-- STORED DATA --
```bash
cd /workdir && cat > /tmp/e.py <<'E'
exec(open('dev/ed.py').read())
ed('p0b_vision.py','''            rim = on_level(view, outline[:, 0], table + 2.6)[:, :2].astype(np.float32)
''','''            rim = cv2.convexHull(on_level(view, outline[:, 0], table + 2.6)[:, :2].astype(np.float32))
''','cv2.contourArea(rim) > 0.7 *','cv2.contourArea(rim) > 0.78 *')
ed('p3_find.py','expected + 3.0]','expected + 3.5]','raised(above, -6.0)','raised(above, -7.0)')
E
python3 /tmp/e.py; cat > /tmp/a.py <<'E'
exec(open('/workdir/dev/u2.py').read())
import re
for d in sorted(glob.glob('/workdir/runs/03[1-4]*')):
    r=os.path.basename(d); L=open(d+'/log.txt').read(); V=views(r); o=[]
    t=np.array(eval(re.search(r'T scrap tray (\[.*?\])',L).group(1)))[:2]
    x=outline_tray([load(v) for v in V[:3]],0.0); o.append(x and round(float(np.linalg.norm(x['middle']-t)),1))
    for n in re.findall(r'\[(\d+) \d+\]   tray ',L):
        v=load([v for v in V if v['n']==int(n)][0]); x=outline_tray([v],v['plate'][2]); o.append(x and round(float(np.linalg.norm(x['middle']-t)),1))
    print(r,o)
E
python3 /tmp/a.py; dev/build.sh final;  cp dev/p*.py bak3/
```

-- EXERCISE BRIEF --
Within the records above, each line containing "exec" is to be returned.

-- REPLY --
exec(open('dev/ed.py').read())
exec(open('/workdir/dev/u2.py').read())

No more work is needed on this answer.